Before the generous COVID-19 refund policies, Air Canada travel vouchers were valid for two years from the date of issue, were non-transferable, and had to be used on the same itinerary as the original flight.
These restrictions are fairly punitive. If you were to change your ticket instead of accepting a travel voucher, you’d have significantly more flexibility when it comes to routing – albeit with a shorter one-year ticket validity.
Accepting a voucher on a non-refundable itinerary makes sense when the passenger is unable to travel before the ticket expires. Airline credits are usually valid for a longer period, thereby extending the unused value of the airfare.
On the other hand, going for a change is smart in two cases:
- When fare rules are less restrictive than the credit, and the planned change fits within the one-year ticket validity timeframe
- When the change could be subject historic fares rather than current ones, such as on a partially flown itinerary. This is an edge case which could help passengers avoid last-minute price hikes
In general, booking flights on points tends to give a traveller much more flexibility.
However, the voluntary change policies on award tickets are fairly similar to paid tickets:
- The one-year ticket validity period is generally enforced: travel on an unused ticket must be completed within one year of ticket issuance, whereas travel on a partially used ticket must be completed within one year of the first flight on the itinerary.
- Change fees are due every time a passenger modifies their itinerary.
- Fare difference applies, and is based on the cost of the flight in points at the time of change. In a program with dynamic pricing, such as Aeroplan redemptions on Air Canada flights and Delta SkyMiles, this could prove to be a problem for last-minute changes.
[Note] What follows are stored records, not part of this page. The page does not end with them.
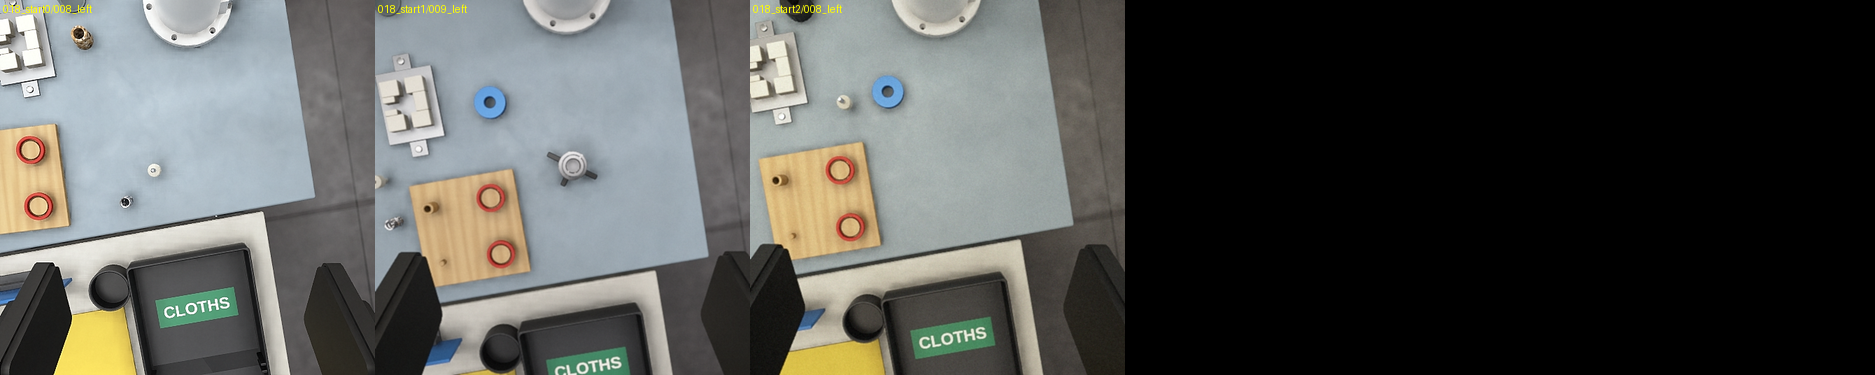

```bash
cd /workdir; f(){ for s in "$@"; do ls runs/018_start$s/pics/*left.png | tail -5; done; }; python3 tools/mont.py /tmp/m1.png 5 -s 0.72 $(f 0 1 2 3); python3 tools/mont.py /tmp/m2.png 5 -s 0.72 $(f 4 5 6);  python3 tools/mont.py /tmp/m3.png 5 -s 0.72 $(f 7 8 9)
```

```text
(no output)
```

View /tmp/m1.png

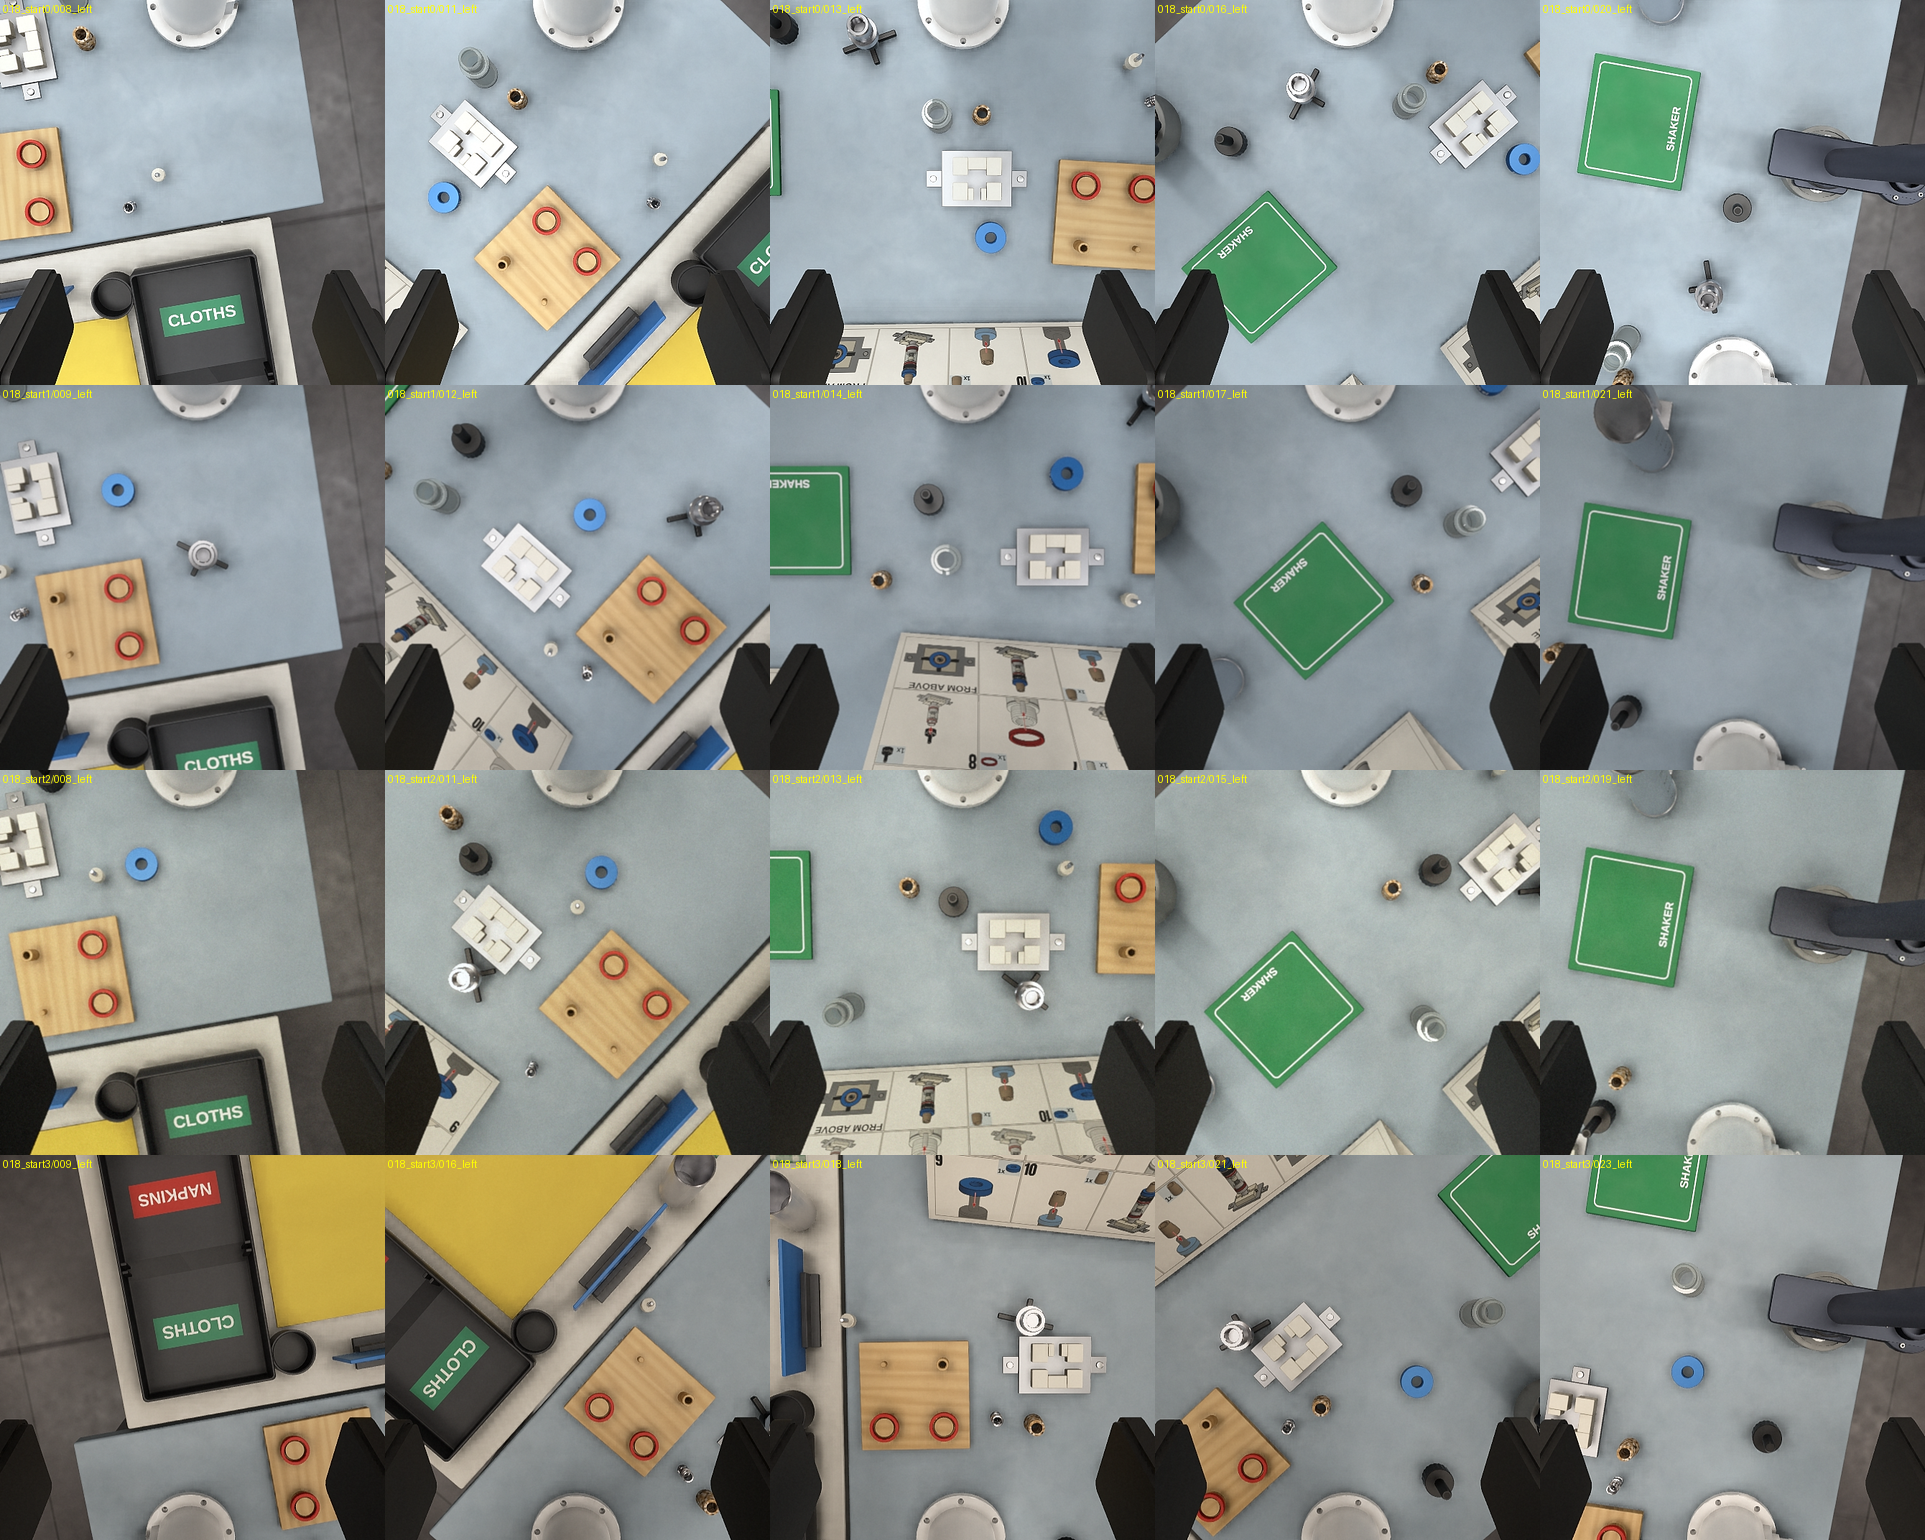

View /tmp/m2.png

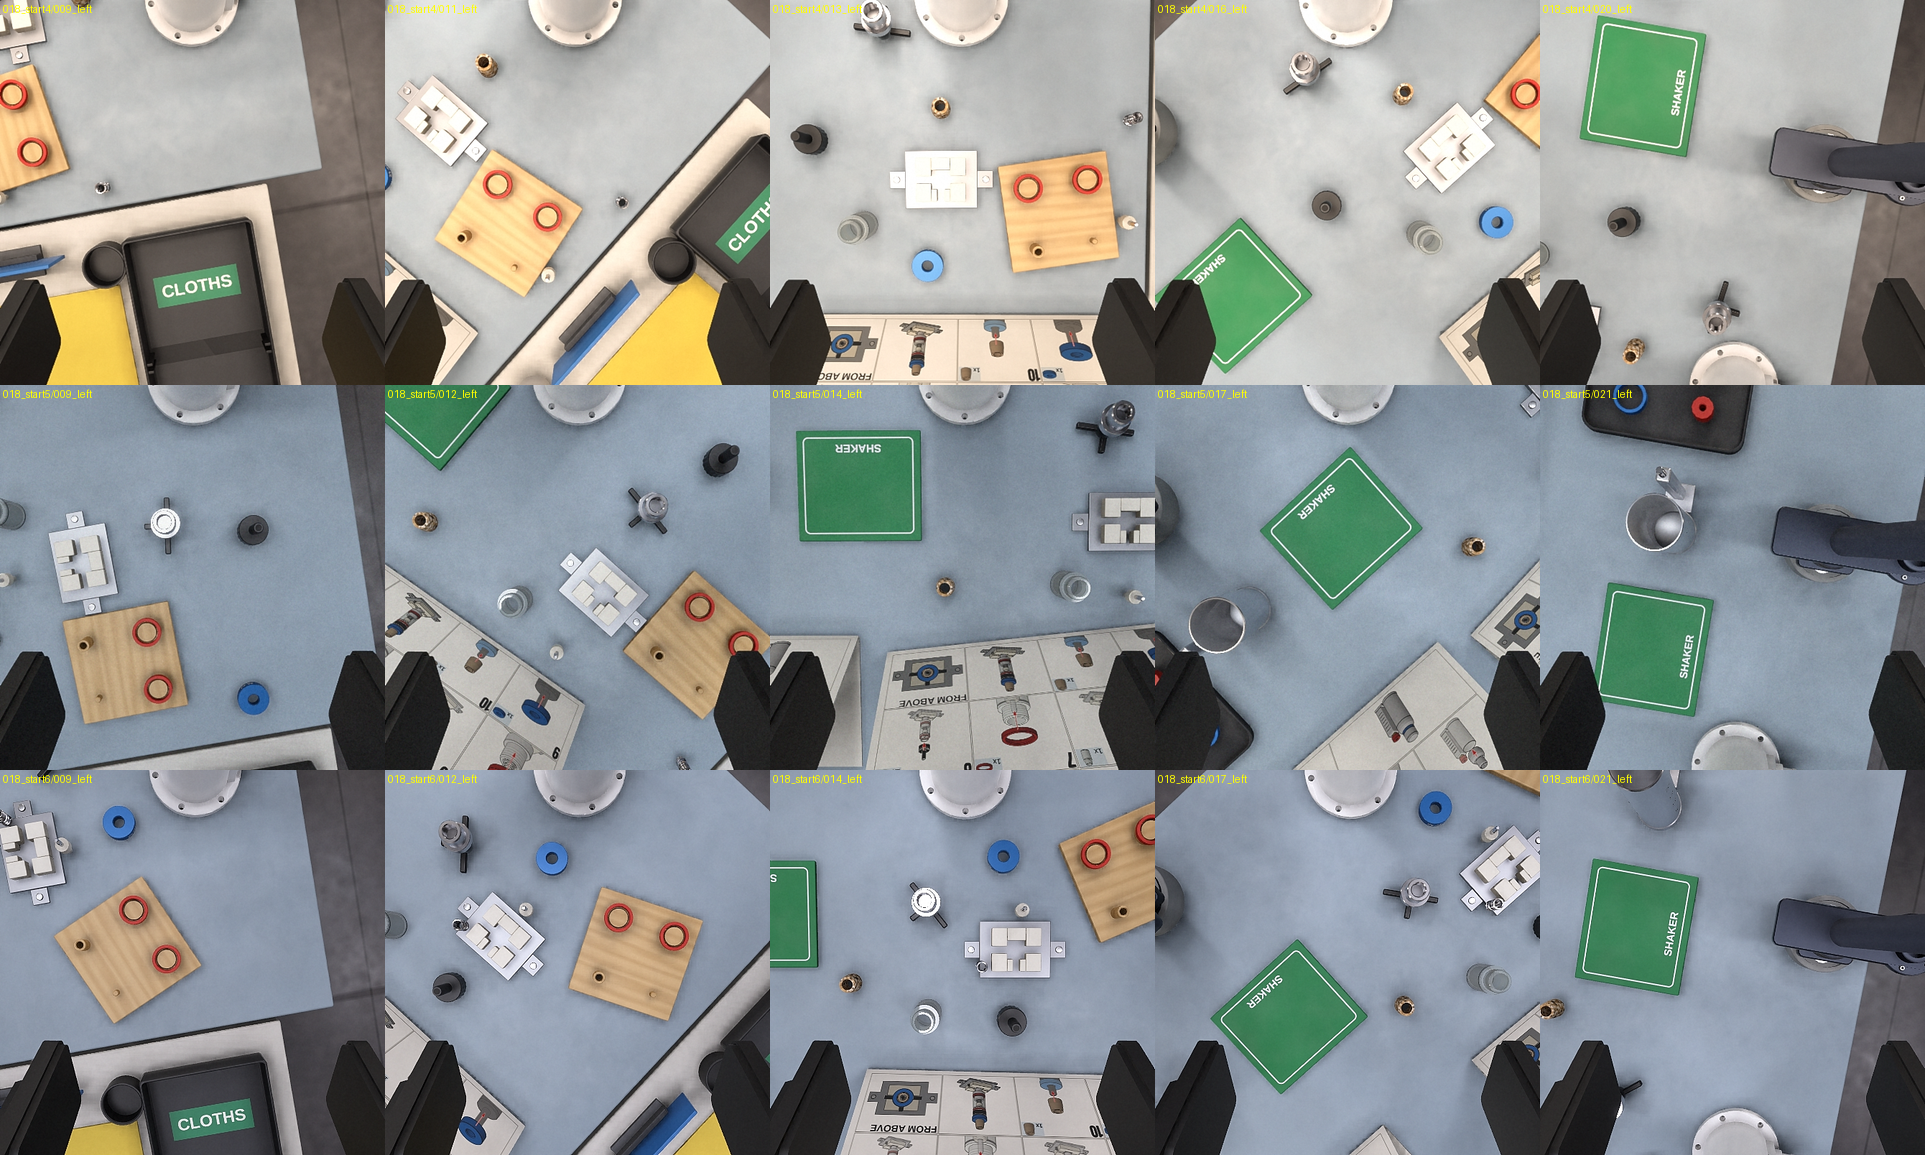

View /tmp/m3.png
- Taxes and fees, including carrier surcharges, are recalculated when a ticket is modified.
The major advantage of award travel is that the cancellation policy tends to be a lot more generous.
When purchasing flights with cash, the cheapest fares are often non-refundable, and the passenger can only cancel them for an airline travel credit as mentioned above.
However, when booking with points, the passenger is almost always be able to get their points redeposited into their mileage account, albeit usually after paying a cancellation fee.
Award tickets can also be more complex in terms of the actual process of making changes.
Nowadays, airline agents have access to automated systems to calculate fare difference and applicable airport taxes, but this doesn’t always apply to award tickets.
British Airways Avios, for one, requires the ticketing team to manually price out complex itineraries both when booking and changing flights, which is often a multi-day process. This can make it difficult for travellers to book last-minute.
Airline change rules are complex, both from a passenger and an airline perspective. While understanding them in their entirety is not necessary for an average traveller, there are some key takeaways which could help save money when travel plans don’t play out as expected.
First, all changes must fit within the ticket’s validity period. If the passenger cannot reschedule within that timeframe, it may be optimal to accept a travel voucher instead.
When modifying an itinerary, pay attention to the fare bucket of the new ticket. It could come with more restrictive fare rules, leading to extra fees and less flexibility down the line. To avoid setting money on fire, it’s best to plan prudently both when booking the original flights and making a change.
Rules for award tickets are more straightforward. Changes usually entail a fee, and the fare difference is always calculated based on the points pricing at the time of the change.
Finally, every airline has its own policies, which may change over time due to their unwillingness to offer refunds during global pandemics unforeseen circumstances. When in doubt, read the airline’s tariff or speak to an agent at the contact centre, who should be able to provide guidance on specific fares and bookings.